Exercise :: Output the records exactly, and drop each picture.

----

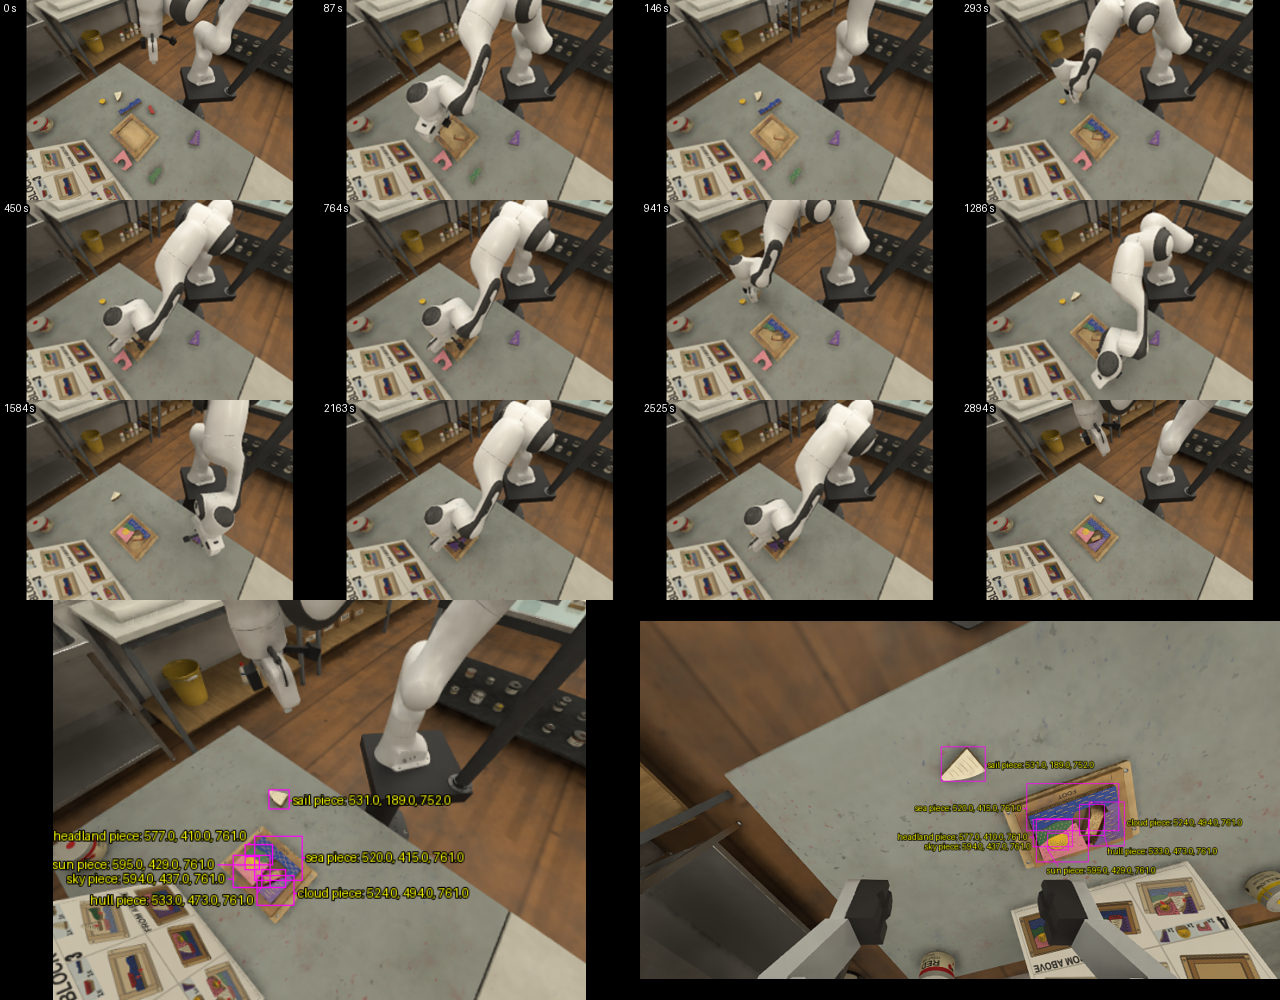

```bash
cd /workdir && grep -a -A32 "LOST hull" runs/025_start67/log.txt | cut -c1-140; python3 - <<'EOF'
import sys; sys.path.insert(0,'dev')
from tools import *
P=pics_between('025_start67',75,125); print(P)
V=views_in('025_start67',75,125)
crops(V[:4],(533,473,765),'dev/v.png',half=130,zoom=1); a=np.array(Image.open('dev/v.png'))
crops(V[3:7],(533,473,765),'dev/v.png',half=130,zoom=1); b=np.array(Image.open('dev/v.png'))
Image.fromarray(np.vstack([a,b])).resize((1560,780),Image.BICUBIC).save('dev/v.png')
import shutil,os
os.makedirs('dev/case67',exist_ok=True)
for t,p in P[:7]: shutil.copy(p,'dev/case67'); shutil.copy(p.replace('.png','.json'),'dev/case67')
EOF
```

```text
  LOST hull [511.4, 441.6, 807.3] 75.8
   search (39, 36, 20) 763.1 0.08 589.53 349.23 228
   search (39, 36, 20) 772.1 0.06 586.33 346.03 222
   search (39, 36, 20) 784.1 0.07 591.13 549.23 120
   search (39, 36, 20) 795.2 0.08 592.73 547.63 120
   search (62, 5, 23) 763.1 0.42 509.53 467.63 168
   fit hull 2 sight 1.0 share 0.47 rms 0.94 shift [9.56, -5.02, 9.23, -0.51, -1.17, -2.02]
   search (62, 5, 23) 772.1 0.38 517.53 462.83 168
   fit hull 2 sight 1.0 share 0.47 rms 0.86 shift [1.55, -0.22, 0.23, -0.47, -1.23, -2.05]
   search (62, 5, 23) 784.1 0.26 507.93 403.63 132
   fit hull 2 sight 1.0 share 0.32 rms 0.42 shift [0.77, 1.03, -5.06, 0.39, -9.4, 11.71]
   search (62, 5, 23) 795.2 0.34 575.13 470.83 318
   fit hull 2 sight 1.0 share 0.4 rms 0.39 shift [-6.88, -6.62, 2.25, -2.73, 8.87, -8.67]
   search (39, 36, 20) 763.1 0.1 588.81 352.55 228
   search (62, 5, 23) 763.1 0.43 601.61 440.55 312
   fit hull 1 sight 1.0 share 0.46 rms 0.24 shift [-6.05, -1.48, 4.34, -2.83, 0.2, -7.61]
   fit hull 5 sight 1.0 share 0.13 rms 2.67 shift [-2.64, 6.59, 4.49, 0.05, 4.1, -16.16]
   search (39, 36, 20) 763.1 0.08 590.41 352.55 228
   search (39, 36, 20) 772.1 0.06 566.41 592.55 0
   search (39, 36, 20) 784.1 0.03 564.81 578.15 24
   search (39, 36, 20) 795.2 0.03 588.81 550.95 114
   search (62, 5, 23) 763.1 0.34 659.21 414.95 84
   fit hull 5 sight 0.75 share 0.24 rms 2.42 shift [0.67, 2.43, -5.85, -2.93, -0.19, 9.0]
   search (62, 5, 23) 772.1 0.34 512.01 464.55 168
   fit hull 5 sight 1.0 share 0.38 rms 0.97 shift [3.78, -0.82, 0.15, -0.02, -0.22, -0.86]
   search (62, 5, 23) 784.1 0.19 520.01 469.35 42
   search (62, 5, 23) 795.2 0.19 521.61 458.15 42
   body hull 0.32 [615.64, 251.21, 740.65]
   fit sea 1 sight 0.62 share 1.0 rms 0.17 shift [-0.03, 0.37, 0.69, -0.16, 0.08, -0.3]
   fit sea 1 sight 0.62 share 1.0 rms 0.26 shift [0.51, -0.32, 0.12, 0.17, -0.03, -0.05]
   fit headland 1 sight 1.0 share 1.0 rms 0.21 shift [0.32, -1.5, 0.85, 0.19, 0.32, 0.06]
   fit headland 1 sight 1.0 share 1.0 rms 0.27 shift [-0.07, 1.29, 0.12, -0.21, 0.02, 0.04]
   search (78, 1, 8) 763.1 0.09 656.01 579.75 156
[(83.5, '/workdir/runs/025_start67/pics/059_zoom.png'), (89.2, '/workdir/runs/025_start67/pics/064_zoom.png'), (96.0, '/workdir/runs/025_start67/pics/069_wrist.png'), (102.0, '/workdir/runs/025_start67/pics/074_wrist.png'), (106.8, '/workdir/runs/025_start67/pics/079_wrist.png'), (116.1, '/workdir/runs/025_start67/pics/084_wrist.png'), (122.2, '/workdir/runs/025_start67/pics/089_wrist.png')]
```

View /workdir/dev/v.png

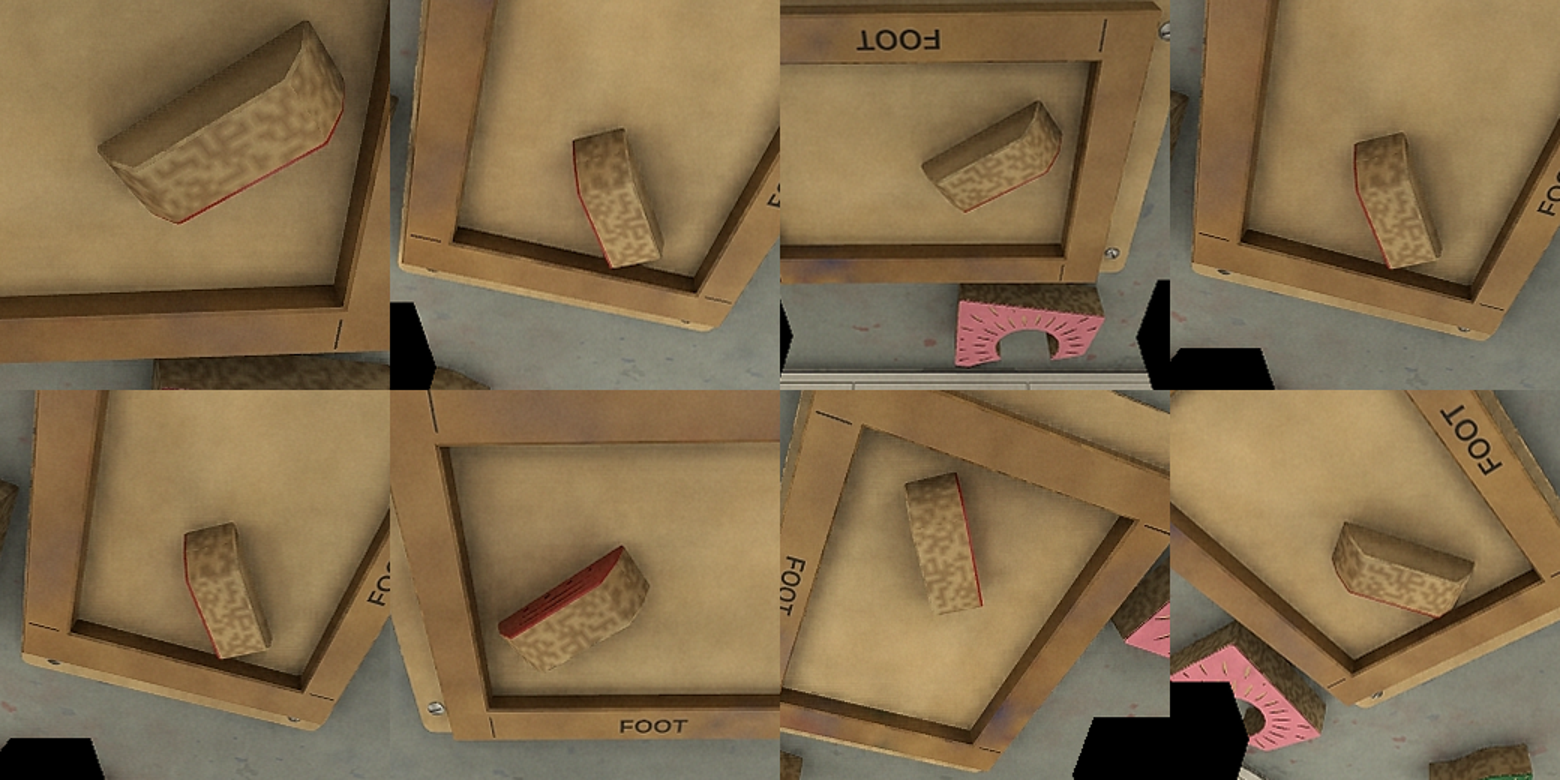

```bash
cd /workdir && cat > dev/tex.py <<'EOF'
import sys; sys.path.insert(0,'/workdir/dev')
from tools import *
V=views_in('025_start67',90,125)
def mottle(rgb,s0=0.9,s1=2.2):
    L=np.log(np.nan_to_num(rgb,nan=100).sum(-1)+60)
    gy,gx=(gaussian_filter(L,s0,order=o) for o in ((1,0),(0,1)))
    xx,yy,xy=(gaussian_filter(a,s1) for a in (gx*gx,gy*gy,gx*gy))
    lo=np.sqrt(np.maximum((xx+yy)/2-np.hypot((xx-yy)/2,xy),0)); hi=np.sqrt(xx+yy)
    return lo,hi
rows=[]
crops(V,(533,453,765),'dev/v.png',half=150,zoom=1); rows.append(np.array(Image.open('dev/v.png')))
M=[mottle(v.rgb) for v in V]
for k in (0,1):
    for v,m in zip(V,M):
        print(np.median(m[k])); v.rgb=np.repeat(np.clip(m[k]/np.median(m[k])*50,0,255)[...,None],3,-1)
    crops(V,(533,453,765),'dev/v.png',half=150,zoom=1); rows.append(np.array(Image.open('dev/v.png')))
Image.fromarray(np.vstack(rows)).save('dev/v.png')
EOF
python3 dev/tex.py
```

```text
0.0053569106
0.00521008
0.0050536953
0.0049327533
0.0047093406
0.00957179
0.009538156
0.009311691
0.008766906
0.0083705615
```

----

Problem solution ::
```bash
cd /workdir && grep -a -A32 "LOST hull" runs/025_start67/log.txt | cut -c1-140; python3 - <<'EOF'
import sys; sys.path.insert(0,'dev')
from tools import *
P=pics_between('025_start67',75,125); print(P)
V=views_in('025_start67',75,125)
crops(V[:4],(533,473,765),'dev/v.png',half=130,zoom=1); a=np.array(Image.open('dev/v.png'))
crops(V[3:7],(533,473,765),'dev/v.png',half=130,zoom=1); b=np.array(Image.open('dev/v.png'))
Image.fromarray(np.vstack([a,b])).resize((1560,780),Image.BICUBIC).save('dev/v.png')
import shutil,os
os.makedirs('dev/case67',exist_ok=True)
for t,p in P[:7]: shutil.copy(p,'dev/case67'); shutil.copy(p.replace('.png','.json'),'dev/case67')
EOF
```

```text
  LOST hull [511.4, 441.6, 807.3] 75.8
   search (39, 36, 20) 763.1 0.08 589.53 349.23 228
   search (39, 36, 20) 772.1 0.06 586.33 346.03 222
   search (39, 36, 20) 784.1 0.07 591.13 549.23 120
   search (39, 36, 20) 795.2 0.08 592.73 547.63 120
   search (62, 5, 23) 763.1 0.42 509.53 467.63 168
   fit hull 2 sight 1.0 share 0.47 rms 0.94 shift [9.56, -5.02, 9.23, -0.51, -1.17, -2.02]
   search (62, 5, 23) 772.1 0.38 517.53 462.83 168
   fit hull 2 sight 1.0 share 0.47 rms 0.86 shift [1.55, -0.22, 0.23, -0.47, -1.23, -2.05]
   search (62, 5, 23) 784.1 0.26 507.93 403.63 132
   fit hull 2 sight 1.0 share 0.32 rms 0.42 shift [0.77, 1.03, -5.06, 0.39, -9.4, 11.71]
   search (62, 5, 23) 795.2 0.34 575.13 470.83 318
   fit hull 2 sight 1.0 share 0.4 rms 0.39 shift [-6.88, -6.62, 2.25, -2.73, 8.87, -8.67]
   search (39, 36, 20) 763.1 0.1 588.81 352.55 228
   search (62, 5, 23) 763.1 0.43 601.61 440.55 312
   fit hull 1 sight 1.0 share 0.46 rms 0.24 shift [-6.05, -1.48, 4.34, -2.83, 0.2, -7.61]
   fit hull 5 sight 1.0 share 0.13 rms 2.67 shift [-2.64, 6.59, 4.49, 0.05, 4.1, -16.16]
   search (39, 36, 20) 763.1 0.08 590.41 352.55 228
   search (39, 36, 20) 772.1 0.06 566.41 592.55 0
   search (39, 36, 20) 784.1 0.03 564.81 578.15 24
   search (39, 36, 20) 795.2 0.03 588.81 550.95 114
   search (62, 5, 23) 763.1 0.34 659.21 414.95 84
   fit hull 5 sight 0.75 share 0.24 rms 2.42 shift [0.67, 2.43, -5.85, -2.93, -0.19, 9.0]
   search (62, 5, 23) 772.1 0.34 512.01 464.55 168
   fit hull 5 sight 1.0 share 0.38 rms 0.97 shift [3.78, -0.82, 0.15, -0.02, -0.22, -0.86]
   search (62, 5, 23) 784.1 0.19 520.01 469.35 42
   search (62, 5, 23) 795.2 0.19 521.61 458.15 42
   body hull 0.32 [615.64, 251.21, 740.65]
   fit sea 1 sight 0.62 share 1.0 rms 0.17 shift [-0.03, 0.37, 0.69, -0.16, 0.08, -0.3]
   fit sea 1 sight 0.62 share 1.0 rms 0.26 shift [0.51, -0.32, 0.12, 0.17, -0.03, -0.05]
   fit headland 1 sight 1.0 share 1.0 rms 0.21 shift [0.32, -1.5, 0.85, 0.19, 0.32, 0.06]
   fit headland 1 sight 1.0 share 1.0 rms 0.27 shift [-0.07, 1.29, 0.12, -0.21, 0.02, 0.04]
   search (78, 1, 8) 763.1 0.09 656.01 579.75 156
[(83.5, '/workdir/runs/025_start67/pics/059_zoom.png'), (89.2, '/workdir/runs/025_start67/pics/064_zoom.png'), (96.0, '/workdir/runs/025_start67/pics/069_wrist.png'), (102.0, '/workdir/runs/025_start67/pics/074_wrist.png'), (106.8, '/workdir/runs/025_start67/pics/079_wrist.png'), (116.1, '/workdir/runs/025_start67/pics/084_wrist.png'), (122.2, '/workdir/runs/025_start67/pics/089_wrist.png')]
```

View /workdir/dev/v.png


```bash
cd /workdir && cat > dev/tex.py <<'EOF'
import sys; sys.path.insert(0,'/workdir/dev')
from tools import *
V=views_in('025_start67',90,125)
def mottle(rgb,s0=0.9,s1=2.2):
    L=np.log(np.nan_to_num(rgb,nan=100).sum(-1)+60)
    gy,gx=(gaussian_filter(L,s0,order=o) for o in ((1,0),(0,1)))
    xx,yy,xy=(gaussian_filter(a,s1) for a in (gx*gx,gy*gy,gx*gy))
    lo=np.sqrt(np.maximum((xx+yy)/2-np.hypot((xx-yy)/2,xy),0)); hi=np.sqrt(xx+yy)
    return lo,hi
rows=[]
crops(V,(533,453,765),'dev/v.png',half=150,zoom=1); rows.append(np.array(Image.open('dev/v.png')))
M=[mottle(v.rgb) for v in V]
for k in (0,1):
    for v,m in zip(V,M):
        print(np.median(m[k])); v.rgb=np.repeat(np.clip(m[k]/np.median(m[k])*50,0,255)[...,None],3,-1)
    crops(V,(533,453,765),'dev/v.png',half=150,zoom=1); rows.append(np.array(Image.open('dev/v.png')))
Image.fromarray(np.vstack(rows)).save('dev/v.png')
EOF
python3 dev/tex.py
```

```text
0.0053569106
0.00521008
0.0050536953
0.0049327533
0.0047093406
0.00957179
0.009538156
0.009311691
0.008766906
0.0083705615
```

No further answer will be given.